Building your internship program subpage

Building Your Internship Program
Remember, interns are not just additional clerical staff. Interns should be considered an integral part of
the work force who are expected to learn and understand the nature of the business and projects they
are assigned. Provide meaningful work. If the interns are used purely for "busy work", neither party is
maximizing the situation. Make sure interns understand the "big picture" by providing broad exposure
to the organization, including staff meetings and informational interviews with key staff members. You
will be pleasantly surprised at the quality of work they can produce!
 Develop specific projects and assignments.
Whenever possible, delegate beginning-to-end projects. Let interns work as a member of the
team so they can learn how different departments interact within the organization. Plan a
challenging work experience and assign projects that relate to their studies. Routine office work
should not be the primary focus of the experience.

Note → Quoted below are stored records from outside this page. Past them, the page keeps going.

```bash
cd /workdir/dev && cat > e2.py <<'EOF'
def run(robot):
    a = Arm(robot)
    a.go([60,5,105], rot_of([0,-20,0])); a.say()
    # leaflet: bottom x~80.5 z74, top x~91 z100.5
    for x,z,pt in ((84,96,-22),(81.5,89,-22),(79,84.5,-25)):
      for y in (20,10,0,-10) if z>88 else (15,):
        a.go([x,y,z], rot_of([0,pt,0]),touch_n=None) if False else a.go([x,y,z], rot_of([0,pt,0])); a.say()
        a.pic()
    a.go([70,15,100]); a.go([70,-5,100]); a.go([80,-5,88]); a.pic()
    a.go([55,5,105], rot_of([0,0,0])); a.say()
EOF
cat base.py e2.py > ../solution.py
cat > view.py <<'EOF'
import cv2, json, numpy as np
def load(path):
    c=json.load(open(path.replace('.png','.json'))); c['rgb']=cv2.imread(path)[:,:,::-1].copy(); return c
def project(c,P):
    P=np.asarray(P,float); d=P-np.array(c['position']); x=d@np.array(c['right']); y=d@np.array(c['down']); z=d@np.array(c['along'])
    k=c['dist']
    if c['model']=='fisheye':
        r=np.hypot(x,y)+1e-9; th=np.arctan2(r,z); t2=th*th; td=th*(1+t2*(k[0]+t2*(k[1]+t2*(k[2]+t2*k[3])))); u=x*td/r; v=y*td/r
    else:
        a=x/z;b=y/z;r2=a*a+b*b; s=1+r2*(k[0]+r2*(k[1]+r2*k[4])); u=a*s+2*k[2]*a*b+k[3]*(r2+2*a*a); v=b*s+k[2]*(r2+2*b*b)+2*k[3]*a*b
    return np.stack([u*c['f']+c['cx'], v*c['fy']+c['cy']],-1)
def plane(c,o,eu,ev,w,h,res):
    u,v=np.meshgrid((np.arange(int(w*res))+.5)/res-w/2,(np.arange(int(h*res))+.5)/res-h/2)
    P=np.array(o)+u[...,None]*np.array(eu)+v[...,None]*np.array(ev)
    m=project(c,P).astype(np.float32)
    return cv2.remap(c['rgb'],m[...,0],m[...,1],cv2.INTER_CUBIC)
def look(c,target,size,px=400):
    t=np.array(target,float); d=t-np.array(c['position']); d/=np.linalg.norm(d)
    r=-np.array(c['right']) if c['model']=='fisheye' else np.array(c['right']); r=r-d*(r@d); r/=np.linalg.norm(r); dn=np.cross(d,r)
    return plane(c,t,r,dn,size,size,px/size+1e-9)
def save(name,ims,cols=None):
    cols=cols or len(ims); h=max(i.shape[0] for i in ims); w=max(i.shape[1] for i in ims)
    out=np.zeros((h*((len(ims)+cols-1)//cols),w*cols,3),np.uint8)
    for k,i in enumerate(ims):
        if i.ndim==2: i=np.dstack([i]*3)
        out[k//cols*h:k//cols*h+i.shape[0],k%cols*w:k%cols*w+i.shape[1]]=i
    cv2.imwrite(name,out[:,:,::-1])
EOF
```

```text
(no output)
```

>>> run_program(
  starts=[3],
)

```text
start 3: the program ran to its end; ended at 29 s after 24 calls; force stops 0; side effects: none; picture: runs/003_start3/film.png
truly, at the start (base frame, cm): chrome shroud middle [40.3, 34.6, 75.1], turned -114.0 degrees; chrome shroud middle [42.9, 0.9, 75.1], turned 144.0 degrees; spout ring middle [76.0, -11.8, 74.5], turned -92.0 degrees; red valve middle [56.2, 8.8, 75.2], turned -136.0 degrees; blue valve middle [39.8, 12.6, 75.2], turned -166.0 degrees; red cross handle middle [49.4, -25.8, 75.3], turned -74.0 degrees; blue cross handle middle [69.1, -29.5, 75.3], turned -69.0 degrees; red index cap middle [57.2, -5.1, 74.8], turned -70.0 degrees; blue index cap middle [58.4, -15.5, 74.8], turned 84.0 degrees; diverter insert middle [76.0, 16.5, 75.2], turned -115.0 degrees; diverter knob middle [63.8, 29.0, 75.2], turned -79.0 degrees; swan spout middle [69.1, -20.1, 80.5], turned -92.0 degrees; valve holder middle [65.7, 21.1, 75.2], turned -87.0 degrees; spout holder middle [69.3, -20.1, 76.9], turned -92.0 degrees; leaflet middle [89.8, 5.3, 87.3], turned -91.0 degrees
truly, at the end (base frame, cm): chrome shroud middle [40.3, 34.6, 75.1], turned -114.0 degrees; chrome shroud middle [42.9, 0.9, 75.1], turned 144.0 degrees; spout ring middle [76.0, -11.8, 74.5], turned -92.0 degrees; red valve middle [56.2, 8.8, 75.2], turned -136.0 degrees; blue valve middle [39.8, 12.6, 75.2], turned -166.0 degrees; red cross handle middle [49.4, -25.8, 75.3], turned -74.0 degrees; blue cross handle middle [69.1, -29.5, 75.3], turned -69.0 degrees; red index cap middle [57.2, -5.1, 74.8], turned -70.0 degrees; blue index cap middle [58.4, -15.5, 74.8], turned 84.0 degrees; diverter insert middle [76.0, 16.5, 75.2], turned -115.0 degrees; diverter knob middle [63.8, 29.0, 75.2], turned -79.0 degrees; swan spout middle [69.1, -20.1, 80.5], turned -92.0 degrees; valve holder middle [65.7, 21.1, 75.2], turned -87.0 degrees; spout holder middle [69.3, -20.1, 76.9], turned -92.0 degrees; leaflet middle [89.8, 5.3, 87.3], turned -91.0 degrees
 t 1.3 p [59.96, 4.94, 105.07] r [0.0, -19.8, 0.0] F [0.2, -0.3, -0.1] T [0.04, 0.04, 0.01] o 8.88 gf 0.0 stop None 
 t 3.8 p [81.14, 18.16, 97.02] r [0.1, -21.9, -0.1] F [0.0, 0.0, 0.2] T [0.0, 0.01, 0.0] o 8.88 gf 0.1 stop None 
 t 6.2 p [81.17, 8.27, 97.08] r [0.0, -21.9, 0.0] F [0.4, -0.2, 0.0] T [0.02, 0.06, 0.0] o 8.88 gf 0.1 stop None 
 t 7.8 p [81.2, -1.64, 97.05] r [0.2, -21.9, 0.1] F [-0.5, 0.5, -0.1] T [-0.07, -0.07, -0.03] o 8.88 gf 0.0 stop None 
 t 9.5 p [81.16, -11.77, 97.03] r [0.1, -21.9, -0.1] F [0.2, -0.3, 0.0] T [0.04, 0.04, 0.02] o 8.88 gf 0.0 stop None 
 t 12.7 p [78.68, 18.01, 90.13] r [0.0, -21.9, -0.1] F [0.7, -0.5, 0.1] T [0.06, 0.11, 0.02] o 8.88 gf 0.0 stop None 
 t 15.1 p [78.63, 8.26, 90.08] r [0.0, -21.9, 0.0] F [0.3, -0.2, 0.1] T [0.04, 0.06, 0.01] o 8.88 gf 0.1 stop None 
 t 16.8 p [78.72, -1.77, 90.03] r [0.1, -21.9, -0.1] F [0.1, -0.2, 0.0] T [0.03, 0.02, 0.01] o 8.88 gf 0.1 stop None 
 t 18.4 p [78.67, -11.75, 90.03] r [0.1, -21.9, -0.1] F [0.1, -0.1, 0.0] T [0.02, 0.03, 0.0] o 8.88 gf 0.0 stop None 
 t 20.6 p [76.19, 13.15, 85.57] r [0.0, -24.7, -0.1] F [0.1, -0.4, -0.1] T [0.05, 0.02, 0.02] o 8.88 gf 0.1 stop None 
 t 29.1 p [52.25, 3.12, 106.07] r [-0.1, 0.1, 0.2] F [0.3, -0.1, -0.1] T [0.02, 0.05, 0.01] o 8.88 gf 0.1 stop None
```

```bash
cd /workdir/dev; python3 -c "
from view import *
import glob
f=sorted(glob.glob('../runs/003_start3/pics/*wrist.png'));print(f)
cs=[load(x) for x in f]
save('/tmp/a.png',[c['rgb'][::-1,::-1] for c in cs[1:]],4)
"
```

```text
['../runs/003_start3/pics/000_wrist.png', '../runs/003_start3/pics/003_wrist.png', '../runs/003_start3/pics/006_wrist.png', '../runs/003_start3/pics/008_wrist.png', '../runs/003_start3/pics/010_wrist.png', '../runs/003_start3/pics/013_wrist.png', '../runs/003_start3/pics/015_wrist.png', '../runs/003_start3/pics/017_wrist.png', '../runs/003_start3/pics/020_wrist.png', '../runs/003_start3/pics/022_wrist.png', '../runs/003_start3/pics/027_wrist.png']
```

Determine the particulars.
Map out the length and timing of the internship experience (i.e. summer, fall, or spring, and the
number of weeks), working hours (part-time or full-time), applicant selection criteria, and
Work with the supervising manager to create a job description.
Describe the organization and outline duties or projects associated with the internship. Develop
a detailed position description that outlines the student's expectations and assignments.
Select a direct supervisor for each intern.
This person should be responsible for assigning projects, working with the intern to provide onthe-job training, answering questions and offering regular performance reviews.
Appoint an Internship Coordinator as needed for recruitment and management purposes.
The task of screening applicants, working with the Career Planning and Development, and
administering the on-site activities of interns can become fairly time-consuming depending on
the size of your internship program.
Coordinate logistics prior to the intern's arrival.
Be sure to arrange for workspace, phone use, a mailbox, e-mail accounts, payroll forms, security
clearance, parking permits, and any other needs.
Provide training and support through an orientation or mentoring program.
The training program should cover the basics, including an overview of corporate philosophy, an
office tour, and introductions to staff. Also want to review the dress code, hours, and other
relevant office policies and company procedures.
Establish performance criteria and provide ongoing feedback about his or her performance.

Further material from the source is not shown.